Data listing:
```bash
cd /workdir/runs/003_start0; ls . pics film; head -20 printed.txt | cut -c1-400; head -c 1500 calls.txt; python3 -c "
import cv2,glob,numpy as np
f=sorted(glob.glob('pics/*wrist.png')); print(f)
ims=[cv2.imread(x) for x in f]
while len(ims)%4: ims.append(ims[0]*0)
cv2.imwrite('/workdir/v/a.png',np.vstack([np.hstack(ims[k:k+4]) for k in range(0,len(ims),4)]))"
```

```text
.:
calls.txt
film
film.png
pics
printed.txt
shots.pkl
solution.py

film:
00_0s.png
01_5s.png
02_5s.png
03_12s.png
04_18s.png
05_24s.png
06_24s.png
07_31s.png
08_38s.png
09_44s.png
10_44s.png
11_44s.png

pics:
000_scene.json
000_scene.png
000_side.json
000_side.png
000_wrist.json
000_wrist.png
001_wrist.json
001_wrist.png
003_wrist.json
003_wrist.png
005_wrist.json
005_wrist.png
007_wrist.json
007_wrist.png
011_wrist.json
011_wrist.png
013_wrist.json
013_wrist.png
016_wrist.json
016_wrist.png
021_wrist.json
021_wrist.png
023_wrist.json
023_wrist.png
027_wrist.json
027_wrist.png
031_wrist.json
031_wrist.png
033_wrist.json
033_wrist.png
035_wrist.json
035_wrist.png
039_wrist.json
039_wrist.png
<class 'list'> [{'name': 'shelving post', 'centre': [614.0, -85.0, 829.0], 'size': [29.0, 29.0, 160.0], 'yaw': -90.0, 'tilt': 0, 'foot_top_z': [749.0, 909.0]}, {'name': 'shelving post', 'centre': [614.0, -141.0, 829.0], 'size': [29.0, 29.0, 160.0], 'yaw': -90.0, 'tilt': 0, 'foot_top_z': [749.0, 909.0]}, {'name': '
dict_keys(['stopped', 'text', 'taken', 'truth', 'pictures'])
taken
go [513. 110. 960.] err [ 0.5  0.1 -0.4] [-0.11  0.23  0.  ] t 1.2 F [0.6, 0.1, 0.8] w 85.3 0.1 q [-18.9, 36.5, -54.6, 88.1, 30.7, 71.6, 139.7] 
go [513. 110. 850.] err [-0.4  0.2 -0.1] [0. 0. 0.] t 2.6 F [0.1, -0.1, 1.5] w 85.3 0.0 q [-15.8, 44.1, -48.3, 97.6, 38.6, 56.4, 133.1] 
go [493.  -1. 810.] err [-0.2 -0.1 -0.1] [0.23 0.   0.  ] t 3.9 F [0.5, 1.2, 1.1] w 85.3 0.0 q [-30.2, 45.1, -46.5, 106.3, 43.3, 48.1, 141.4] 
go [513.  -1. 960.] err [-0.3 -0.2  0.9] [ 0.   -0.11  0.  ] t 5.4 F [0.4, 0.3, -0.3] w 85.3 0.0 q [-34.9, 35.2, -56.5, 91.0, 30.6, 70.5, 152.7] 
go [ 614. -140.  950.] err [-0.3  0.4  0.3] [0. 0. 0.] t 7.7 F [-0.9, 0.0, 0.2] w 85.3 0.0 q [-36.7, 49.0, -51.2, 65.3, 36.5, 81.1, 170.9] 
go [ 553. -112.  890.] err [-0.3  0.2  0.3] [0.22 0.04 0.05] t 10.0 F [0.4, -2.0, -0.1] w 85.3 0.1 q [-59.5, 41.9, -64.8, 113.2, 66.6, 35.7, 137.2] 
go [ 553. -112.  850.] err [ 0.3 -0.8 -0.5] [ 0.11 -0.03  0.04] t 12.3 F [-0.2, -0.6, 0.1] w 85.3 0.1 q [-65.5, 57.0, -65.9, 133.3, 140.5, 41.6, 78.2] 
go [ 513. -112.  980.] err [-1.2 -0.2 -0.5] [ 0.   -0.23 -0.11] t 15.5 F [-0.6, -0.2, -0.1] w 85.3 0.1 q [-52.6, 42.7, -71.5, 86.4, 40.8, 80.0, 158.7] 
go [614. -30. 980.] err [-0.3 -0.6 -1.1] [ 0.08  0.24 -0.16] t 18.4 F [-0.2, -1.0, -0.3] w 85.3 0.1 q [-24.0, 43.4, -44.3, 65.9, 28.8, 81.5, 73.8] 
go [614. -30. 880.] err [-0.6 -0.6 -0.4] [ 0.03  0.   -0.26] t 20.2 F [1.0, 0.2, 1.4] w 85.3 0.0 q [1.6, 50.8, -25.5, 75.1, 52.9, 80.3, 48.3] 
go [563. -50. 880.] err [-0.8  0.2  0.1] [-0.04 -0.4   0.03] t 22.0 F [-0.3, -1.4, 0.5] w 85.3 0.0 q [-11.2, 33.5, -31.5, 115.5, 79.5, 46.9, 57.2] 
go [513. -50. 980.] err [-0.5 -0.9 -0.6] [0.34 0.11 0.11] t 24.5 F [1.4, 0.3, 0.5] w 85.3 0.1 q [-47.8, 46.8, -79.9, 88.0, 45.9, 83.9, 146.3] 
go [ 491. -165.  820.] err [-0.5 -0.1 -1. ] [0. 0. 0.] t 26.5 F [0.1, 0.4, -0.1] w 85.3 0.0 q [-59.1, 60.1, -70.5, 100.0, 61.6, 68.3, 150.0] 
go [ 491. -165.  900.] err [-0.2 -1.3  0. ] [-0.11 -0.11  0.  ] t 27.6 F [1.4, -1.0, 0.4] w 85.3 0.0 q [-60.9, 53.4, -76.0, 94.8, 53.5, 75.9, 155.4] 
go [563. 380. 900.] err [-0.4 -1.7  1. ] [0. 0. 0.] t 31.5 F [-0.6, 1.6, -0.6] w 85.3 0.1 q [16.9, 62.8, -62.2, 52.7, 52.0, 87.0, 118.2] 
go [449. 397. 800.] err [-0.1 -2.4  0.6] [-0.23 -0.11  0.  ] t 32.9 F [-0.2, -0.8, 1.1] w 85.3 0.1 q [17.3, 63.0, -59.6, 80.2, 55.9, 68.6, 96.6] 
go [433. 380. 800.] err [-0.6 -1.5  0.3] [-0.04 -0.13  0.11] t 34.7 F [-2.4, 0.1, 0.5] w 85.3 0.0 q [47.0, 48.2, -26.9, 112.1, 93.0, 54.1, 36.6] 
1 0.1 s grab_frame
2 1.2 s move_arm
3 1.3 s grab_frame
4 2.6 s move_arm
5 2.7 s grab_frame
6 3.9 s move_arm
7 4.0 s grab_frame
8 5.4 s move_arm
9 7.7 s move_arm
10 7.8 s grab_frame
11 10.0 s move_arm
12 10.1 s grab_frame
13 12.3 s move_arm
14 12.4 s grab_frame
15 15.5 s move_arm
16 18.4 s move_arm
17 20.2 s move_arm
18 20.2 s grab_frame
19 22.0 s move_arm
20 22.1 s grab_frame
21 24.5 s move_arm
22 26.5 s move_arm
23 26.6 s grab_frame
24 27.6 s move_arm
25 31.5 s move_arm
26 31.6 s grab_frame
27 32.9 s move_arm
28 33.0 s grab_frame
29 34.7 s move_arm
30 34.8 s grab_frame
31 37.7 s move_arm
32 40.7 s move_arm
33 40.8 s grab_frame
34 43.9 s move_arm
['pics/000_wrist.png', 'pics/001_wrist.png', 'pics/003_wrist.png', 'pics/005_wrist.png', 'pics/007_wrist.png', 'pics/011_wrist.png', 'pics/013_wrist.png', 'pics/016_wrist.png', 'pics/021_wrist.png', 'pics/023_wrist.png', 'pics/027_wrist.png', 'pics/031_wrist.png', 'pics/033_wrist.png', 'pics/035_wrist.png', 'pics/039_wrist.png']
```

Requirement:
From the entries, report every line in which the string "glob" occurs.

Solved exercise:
import cv2,glob,numpy as np
f=sorted(glob.glob('pics/*wrist.png')); print(f)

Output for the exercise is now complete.